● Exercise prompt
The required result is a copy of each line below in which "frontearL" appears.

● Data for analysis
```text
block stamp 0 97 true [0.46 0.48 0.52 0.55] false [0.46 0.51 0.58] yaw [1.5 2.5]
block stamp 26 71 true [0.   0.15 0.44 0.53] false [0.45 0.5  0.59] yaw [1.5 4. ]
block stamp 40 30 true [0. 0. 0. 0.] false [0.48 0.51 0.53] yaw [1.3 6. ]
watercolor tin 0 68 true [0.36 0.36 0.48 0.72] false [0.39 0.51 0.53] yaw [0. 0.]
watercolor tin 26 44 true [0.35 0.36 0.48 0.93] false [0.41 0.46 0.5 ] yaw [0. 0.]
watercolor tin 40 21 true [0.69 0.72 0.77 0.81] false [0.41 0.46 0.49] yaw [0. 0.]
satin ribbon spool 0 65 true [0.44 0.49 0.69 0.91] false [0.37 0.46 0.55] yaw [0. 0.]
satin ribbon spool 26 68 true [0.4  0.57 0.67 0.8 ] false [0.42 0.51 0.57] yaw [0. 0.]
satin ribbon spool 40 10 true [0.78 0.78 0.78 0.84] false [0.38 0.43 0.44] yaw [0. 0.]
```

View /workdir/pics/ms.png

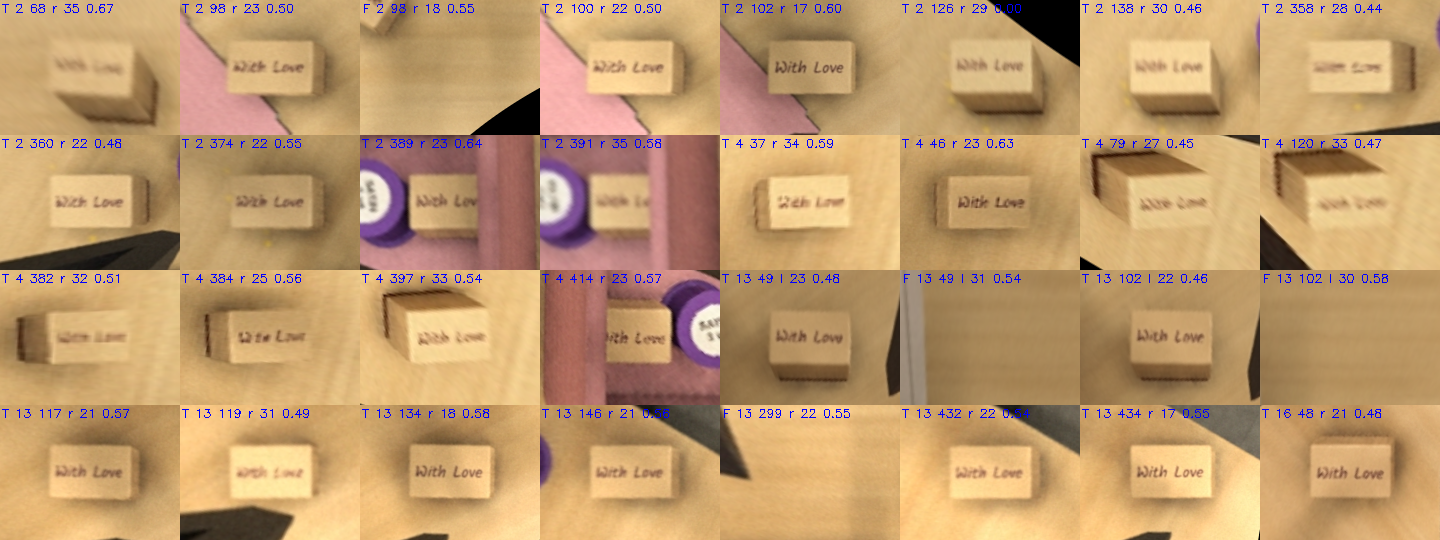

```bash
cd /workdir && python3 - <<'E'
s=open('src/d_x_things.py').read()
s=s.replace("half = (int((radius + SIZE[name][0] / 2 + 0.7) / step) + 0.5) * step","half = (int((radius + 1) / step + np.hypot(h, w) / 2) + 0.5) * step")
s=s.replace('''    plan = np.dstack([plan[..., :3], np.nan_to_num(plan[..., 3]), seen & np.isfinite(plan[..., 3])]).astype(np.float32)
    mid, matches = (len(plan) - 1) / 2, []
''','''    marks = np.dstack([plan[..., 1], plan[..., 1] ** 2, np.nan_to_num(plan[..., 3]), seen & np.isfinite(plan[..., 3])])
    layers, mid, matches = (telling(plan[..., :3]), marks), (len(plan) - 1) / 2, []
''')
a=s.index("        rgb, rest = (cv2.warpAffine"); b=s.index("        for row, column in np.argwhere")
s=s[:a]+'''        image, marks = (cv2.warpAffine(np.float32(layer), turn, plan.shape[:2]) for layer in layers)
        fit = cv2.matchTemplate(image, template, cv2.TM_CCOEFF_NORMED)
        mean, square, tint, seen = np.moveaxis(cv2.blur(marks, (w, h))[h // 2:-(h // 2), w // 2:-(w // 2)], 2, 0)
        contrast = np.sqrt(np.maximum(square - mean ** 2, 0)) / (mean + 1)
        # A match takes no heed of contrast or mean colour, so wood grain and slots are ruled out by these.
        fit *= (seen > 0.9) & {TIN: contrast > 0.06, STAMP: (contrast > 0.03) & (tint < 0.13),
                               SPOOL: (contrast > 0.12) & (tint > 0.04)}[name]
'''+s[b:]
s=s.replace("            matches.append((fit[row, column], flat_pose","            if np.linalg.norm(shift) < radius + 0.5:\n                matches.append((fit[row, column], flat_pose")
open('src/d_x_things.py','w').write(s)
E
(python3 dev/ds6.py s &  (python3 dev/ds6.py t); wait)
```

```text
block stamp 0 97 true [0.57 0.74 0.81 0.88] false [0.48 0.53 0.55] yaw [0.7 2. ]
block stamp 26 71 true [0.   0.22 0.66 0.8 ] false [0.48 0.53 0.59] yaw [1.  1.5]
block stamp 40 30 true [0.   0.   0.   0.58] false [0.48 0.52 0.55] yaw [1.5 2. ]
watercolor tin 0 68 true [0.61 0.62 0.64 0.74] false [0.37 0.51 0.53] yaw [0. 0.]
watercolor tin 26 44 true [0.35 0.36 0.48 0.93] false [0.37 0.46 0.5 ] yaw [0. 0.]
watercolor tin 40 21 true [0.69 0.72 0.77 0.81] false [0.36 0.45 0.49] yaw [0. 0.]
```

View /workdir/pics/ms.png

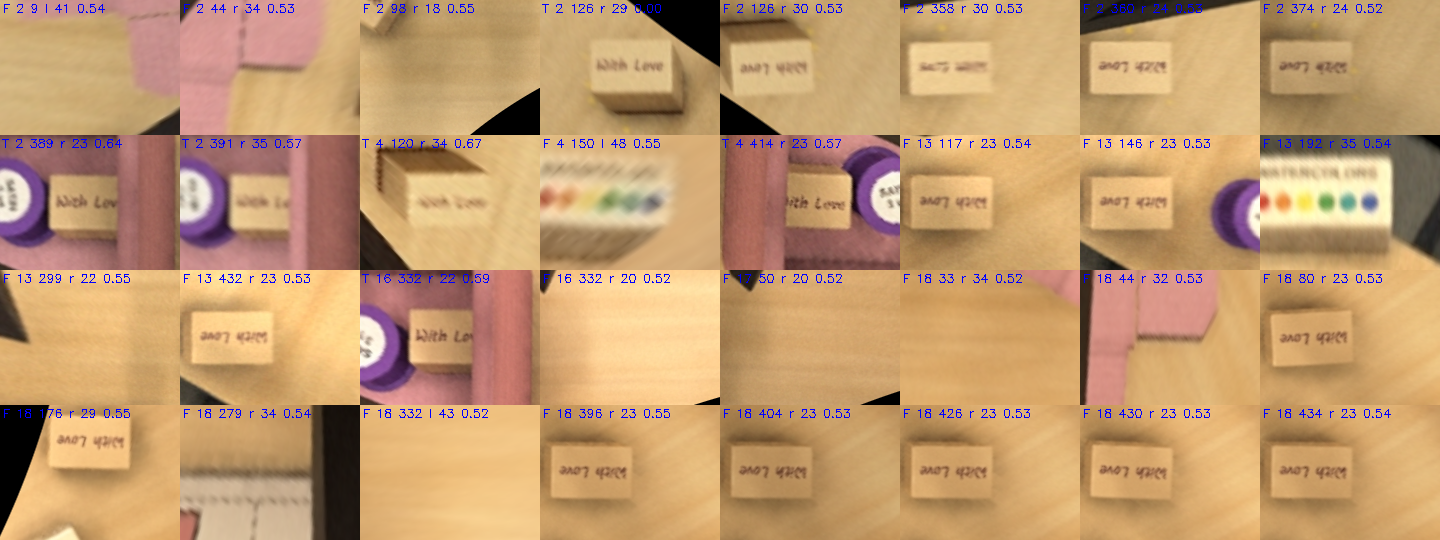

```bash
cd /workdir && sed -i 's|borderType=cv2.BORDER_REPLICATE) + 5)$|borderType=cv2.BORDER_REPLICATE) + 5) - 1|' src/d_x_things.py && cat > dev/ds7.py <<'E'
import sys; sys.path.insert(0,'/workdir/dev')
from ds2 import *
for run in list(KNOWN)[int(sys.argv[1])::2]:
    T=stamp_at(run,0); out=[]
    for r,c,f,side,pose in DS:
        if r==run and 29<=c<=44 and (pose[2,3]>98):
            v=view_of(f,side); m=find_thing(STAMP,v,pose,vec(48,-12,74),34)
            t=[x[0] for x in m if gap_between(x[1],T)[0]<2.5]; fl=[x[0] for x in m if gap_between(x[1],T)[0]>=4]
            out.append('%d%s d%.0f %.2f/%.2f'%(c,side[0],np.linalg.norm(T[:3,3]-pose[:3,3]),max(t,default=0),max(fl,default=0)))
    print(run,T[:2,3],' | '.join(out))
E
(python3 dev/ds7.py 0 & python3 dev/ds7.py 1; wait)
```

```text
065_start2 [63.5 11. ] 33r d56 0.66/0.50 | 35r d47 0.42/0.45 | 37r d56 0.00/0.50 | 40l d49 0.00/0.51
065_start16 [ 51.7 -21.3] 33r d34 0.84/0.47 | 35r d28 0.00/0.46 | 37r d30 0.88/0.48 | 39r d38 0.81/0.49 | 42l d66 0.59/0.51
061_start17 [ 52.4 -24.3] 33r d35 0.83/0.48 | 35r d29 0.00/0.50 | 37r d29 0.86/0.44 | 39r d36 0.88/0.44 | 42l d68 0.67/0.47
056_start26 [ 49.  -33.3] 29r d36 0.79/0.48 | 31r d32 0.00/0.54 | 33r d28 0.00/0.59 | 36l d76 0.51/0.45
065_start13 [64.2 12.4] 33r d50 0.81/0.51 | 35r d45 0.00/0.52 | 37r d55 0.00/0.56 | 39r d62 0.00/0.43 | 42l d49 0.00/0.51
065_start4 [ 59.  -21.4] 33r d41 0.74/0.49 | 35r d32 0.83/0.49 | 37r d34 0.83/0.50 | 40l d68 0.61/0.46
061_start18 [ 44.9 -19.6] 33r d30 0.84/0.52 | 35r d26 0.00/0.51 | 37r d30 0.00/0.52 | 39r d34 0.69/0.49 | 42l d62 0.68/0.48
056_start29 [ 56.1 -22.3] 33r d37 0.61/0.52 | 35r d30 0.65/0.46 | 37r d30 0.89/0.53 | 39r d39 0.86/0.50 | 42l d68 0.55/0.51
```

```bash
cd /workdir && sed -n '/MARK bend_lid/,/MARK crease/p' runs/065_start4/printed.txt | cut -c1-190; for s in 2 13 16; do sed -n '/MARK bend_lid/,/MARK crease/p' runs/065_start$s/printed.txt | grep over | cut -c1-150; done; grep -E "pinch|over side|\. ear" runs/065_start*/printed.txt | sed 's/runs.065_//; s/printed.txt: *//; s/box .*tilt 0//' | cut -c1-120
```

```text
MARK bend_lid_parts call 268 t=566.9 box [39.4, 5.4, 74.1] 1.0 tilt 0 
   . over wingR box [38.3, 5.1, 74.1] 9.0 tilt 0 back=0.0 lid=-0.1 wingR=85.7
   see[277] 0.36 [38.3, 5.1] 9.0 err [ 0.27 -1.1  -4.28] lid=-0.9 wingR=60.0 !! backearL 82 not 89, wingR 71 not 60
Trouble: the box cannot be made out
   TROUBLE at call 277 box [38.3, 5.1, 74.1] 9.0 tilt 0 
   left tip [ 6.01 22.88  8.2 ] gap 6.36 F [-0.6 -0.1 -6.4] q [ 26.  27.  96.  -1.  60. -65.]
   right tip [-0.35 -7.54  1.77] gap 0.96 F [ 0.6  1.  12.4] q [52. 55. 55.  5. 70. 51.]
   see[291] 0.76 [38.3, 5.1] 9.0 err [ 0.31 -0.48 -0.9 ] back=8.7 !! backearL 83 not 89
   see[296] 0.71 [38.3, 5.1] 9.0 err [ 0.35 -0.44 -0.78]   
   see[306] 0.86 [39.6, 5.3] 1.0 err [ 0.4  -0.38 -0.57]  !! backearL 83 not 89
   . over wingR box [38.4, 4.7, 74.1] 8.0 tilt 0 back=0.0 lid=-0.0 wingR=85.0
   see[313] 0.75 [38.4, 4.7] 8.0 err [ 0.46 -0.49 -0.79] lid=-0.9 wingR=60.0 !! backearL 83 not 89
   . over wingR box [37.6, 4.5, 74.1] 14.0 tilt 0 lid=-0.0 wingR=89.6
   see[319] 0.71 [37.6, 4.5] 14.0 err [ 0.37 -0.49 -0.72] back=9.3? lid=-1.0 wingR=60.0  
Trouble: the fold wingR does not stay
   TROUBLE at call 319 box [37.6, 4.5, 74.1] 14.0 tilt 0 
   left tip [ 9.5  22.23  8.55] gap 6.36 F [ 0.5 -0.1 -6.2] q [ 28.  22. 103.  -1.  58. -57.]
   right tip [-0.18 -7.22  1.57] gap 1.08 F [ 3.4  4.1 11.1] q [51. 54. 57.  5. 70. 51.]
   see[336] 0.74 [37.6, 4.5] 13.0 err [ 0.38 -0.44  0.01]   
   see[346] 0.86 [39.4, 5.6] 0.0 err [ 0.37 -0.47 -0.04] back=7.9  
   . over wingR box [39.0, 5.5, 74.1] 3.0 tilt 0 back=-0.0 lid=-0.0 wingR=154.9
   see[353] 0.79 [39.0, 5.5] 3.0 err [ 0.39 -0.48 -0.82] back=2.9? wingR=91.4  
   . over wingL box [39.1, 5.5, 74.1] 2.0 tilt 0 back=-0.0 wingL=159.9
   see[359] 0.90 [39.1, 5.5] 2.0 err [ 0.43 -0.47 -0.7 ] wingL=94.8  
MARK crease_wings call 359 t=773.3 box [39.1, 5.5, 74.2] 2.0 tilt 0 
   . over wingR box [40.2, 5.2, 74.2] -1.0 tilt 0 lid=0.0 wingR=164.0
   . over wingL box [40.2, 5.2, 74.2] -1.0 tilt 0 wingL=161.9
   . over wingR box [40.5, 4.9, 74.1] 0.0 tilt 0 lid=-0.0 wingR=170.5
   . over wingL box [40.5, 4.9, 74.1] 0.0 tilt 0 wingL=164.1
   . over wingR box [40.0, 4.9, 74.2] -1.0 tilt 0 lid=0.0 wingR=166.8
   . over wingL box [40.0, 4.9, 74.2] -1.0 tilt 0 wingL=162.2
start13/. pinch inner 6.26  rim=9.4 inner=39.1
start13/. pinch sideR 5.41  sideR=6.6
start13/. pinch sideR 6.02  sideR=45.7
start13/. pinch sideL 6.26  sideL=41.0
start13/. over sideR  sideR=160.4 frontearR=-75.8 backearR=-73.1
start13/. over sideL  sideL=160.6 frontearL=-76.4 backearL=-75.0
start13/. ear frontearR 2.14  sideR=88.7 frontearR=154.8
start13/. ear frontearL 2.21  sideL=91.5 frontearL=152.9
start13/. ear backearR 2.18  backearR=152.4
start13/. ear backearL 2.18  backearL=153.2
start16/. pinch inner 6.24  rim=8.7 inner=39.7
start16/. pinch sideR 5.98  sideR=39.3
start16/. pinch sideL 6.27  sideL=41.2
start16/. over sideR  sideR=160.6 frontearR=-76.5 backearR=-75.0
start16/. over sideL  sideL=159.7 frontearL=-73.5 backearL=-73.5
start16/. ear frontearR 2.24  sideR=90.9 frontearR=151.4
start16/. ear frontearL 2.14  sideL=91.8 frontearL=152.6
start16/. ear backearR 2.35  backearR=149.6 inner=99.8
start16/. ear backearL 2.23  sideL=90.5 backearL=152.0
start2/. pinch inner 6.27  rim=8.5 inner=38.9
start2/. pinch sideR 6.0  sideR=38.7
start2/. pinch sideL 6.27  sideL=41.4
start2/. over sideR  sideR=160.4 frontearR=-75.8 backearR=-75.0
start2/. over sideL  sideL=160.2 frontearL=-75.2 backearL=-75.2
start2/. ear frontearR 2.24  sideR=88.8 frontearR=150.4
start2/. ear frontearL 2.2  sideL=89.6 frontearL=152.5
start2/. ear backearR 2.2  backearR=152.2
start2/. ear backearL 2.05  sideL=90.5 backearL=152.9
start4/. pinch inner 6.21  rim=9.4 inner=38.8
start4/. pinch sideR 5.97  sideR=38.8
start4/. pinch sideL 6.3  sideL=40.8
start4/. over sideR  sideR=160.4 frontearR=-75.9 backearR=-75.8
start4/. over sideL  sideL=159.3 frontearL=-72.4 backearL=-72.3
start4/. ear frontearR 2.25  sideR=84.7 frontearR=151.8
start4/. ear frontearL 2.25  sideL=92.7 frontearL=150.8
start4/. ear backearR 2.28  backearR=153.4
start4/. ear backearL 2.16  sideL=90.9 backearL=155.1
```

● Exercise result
start13/. over sideL  sideL=160.6 frontearL=-76.4 backearL=-75.0
start13/. ear frontearL 2.21  sideL=91.5 frontearL=152.9
start16/. over sideL  sideL=159.7 frontearL=-73.5 backearL=-73.5
start16/. ear frontearL 2.14  sideL=91.8 frontearL=152.6
start2/. over sideL  sideL=160.2 frontearL=-75.2 backearL=-75.2
start2/. ear frontearL 2.2  sideL=89.6 frontearL=152.5
start4/. over sideL  sideL=159.3 frontearL=-72.4 backearL=-72.3
start4/. ear frontearL 2.25  sideL=92.7 frontearL=150.8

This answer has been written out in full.